Once, somewhere, I read something, a fast blurb of wisdom. “To a dog, every man is a god.” To which, in my mind, I always add “Are you living up to his expectation?” We are their gods. We provide the necessities of survival, food, shelter, vaccinations, protection from harm. Some of us go even further, providing purpose, meaning, training, direction, and love. In return we get the love that only someone who has been consoled by a wet tongue and warm furry body can understand. The perfection of unconditional love and complete admiration.

Your dog doesn’t care what color your skin is, how much money you make, how big your house is or even if you live in one. We are their gods, we petitioned for the position in a deal some dark night, long ago in our collective past, when a hand in a fire-warmed cave reached out with a hunk of meat towards one brave ambassador. A contract more binding, and longer lived, than anything ever dreamed up or created by the lawyers of today.

The best parts of me, the parts I look to with honest pride and think yes, that’s me, are only evident with my dogs. But now, I’ve failed to keep my part of the bargain.

Dakota’s soft but insistent whining woke me up in the predawn hours this morning. I let him outside to do his business. He sat before me, crying softly as he shook his leg, the pain and swelling refusing to go away. He looked up at me with his soft brown eyes, waiting for me to fix it. I could only stroke his massive head and whisper words of empathy.

I have no answer. Neither does the vet. The surgery that should have fixed things only provided temporary respite. I realize once more how irreplaceable this dog is. Not just as stud, but as friend, a family member. How lucky I was he chose me, that day when we went to look at the litter. I remember the little buckskin bundle of fur that wobbled over to my lap and promptly fell asleep there. My eyes fill and the now familiar tightness in my chest constricts yet another notch.

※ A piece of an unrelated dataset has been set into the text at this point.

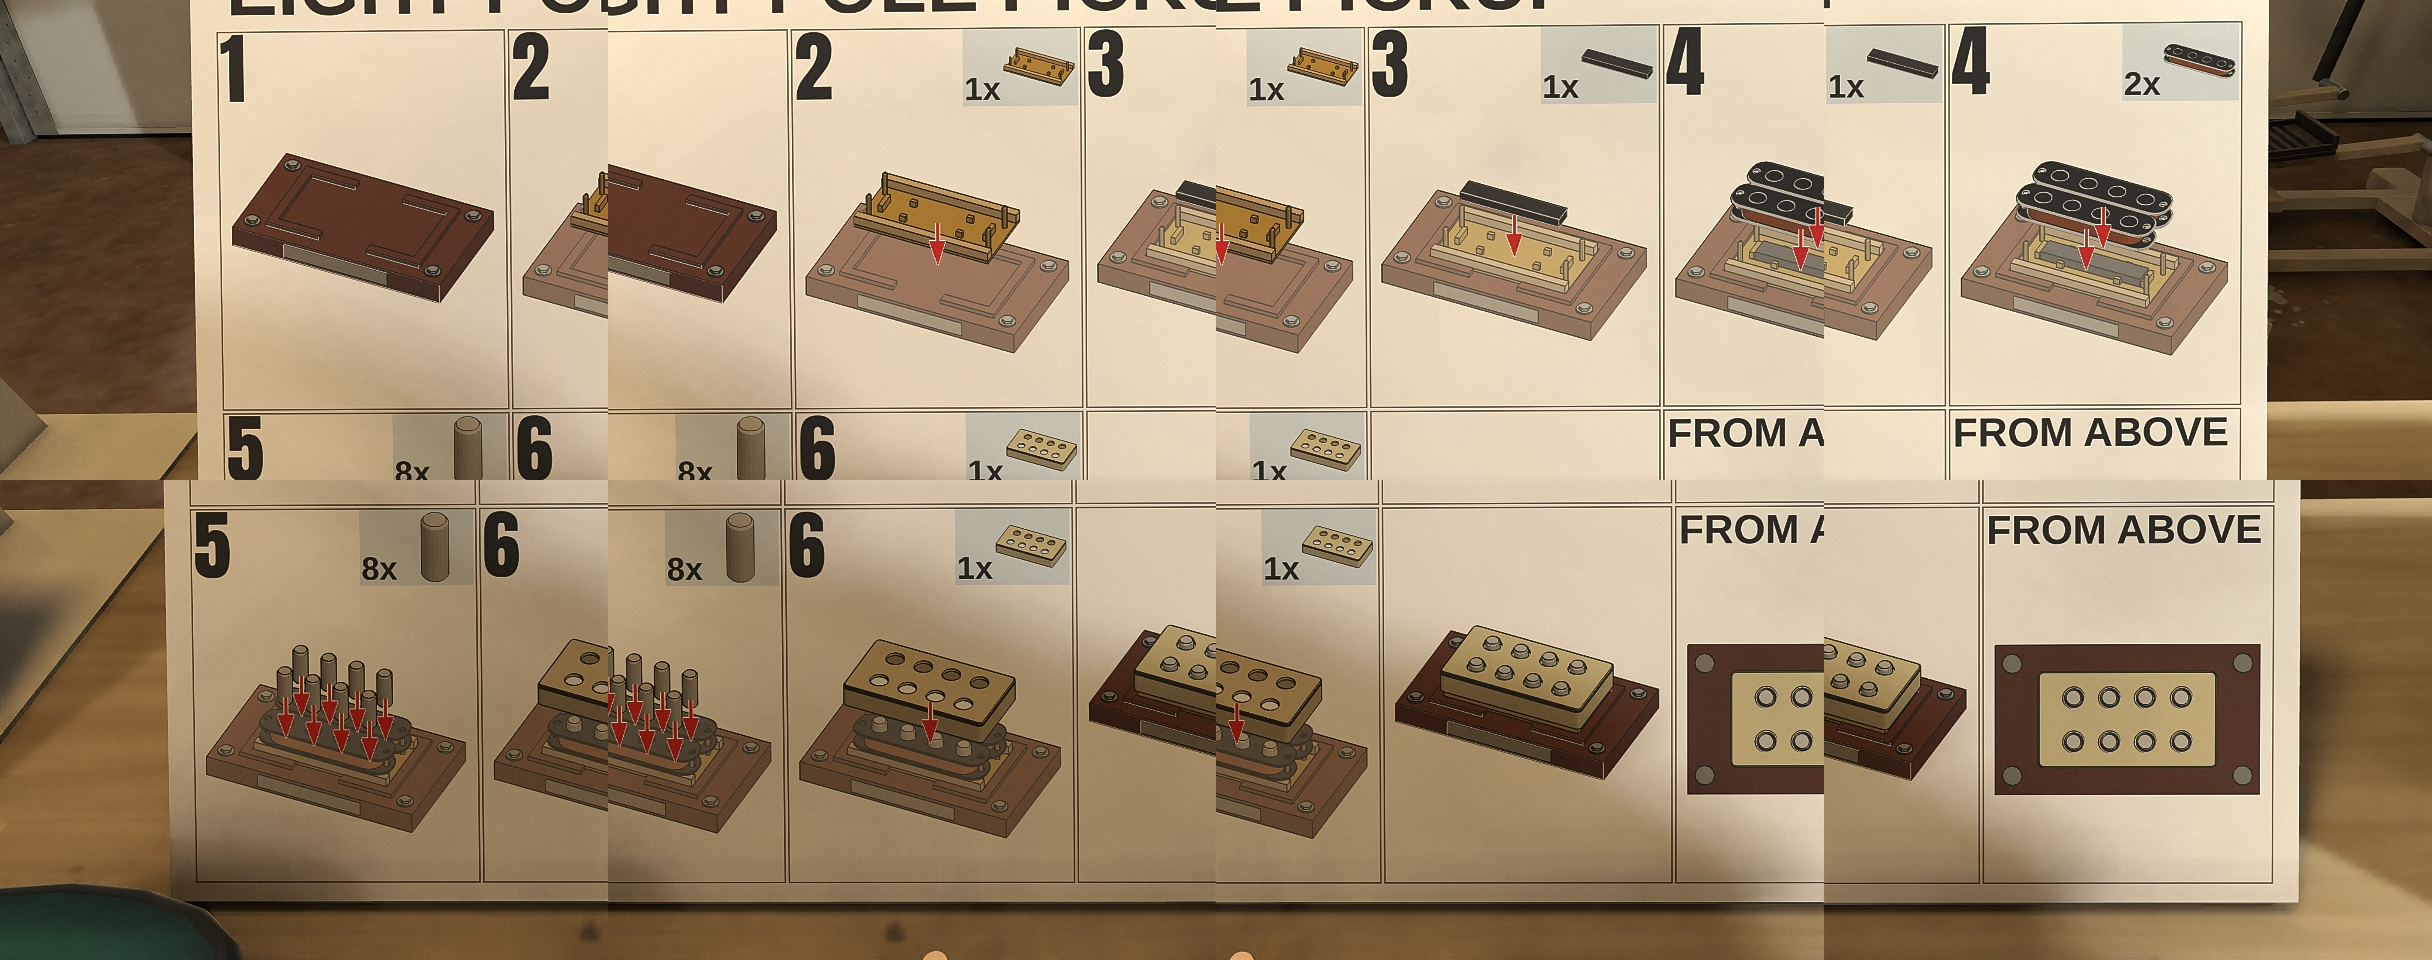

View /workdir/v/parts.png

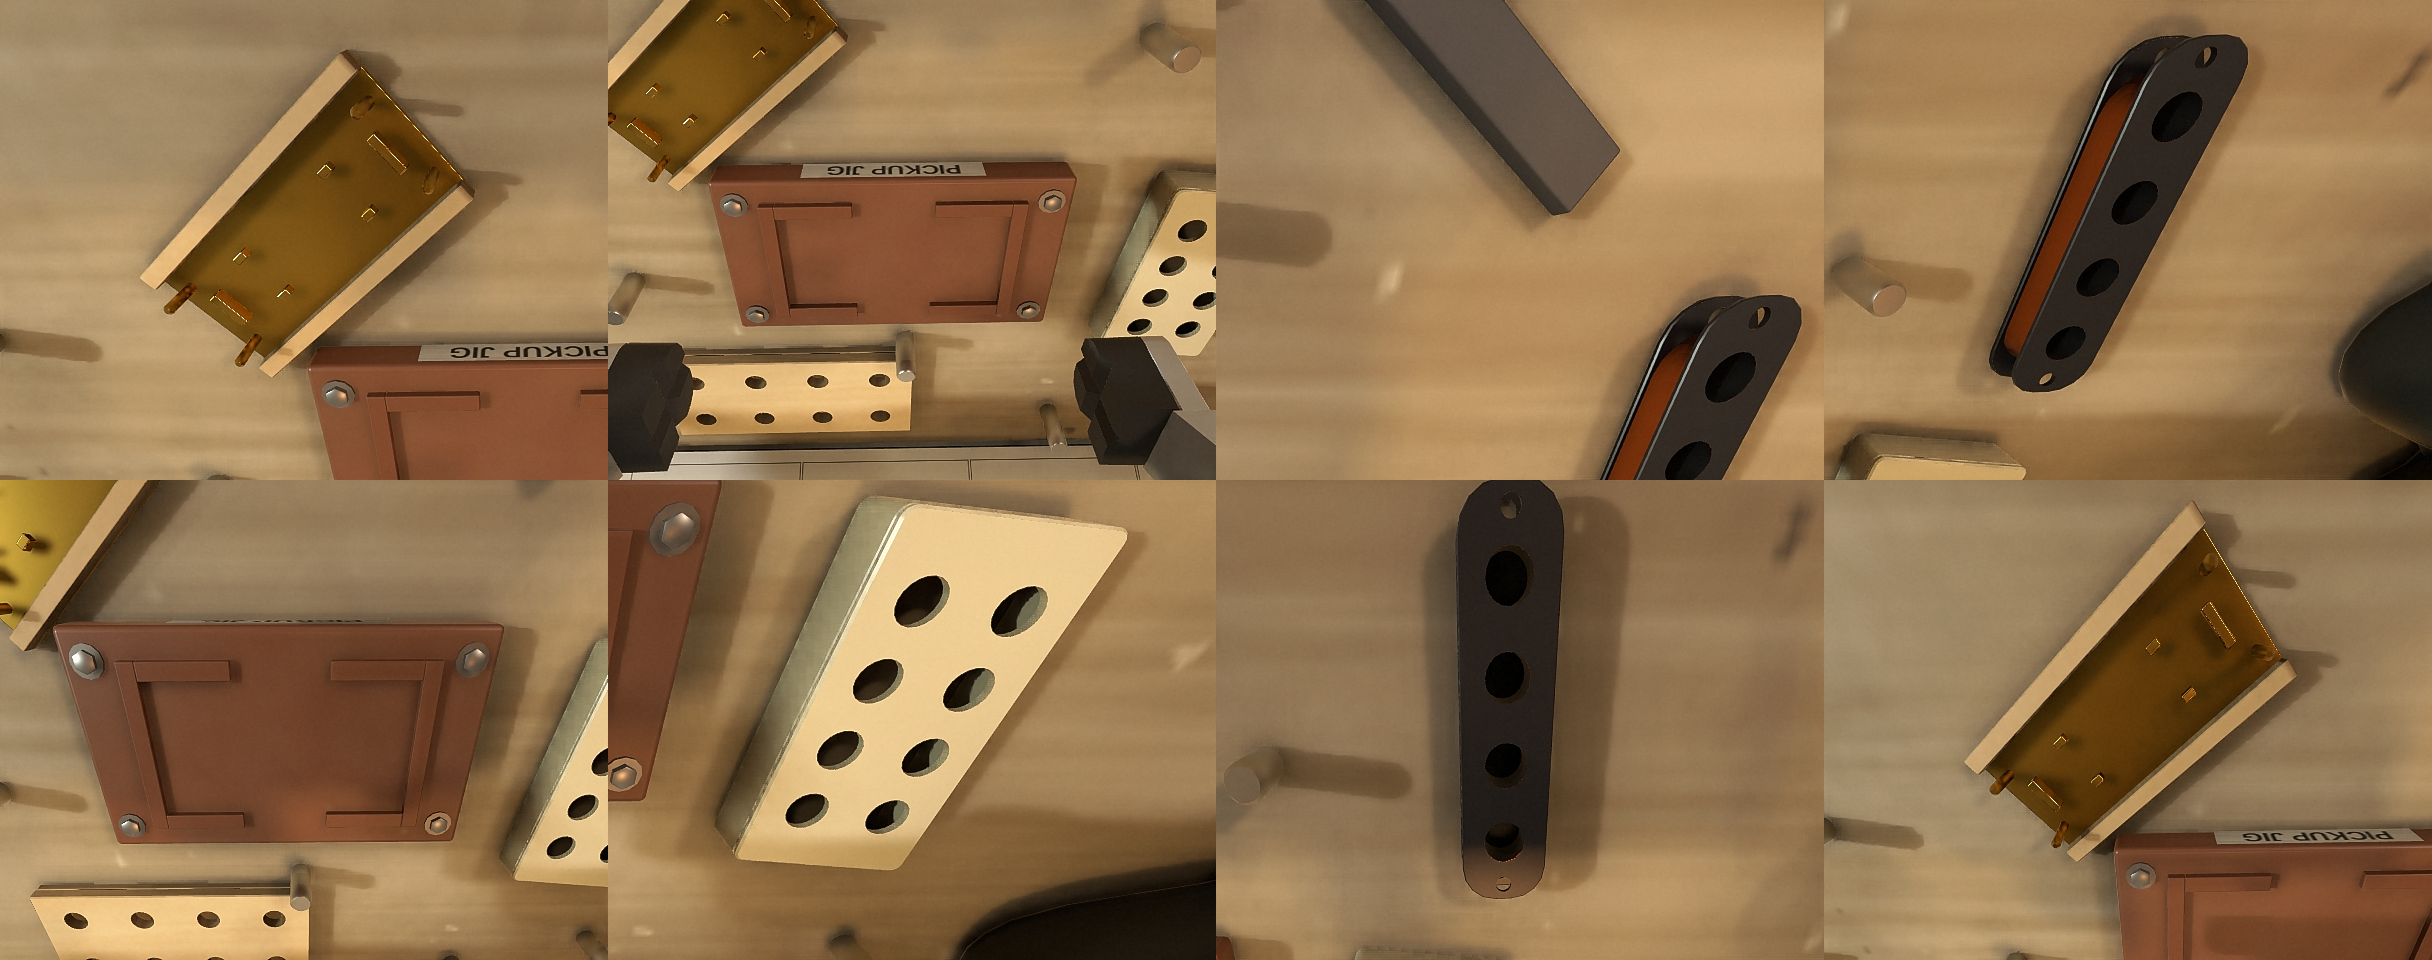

In a few hours we’ll all go into the bathroom again, to repeat the process one last time for the night. I’ll watch the corded muscles of his thighs quiver as he stoically, silently, endures the torment of my ministrations. We’ll go to bed, Dakota exhausted by the ongoing ordeal falling asleep quickly. Like every night for the past week, I’ll lie awake late into the night, stroking the flank that nestles up against my side, and wait for the morning and a change in his condition, afraid to hope but even more afraid not to.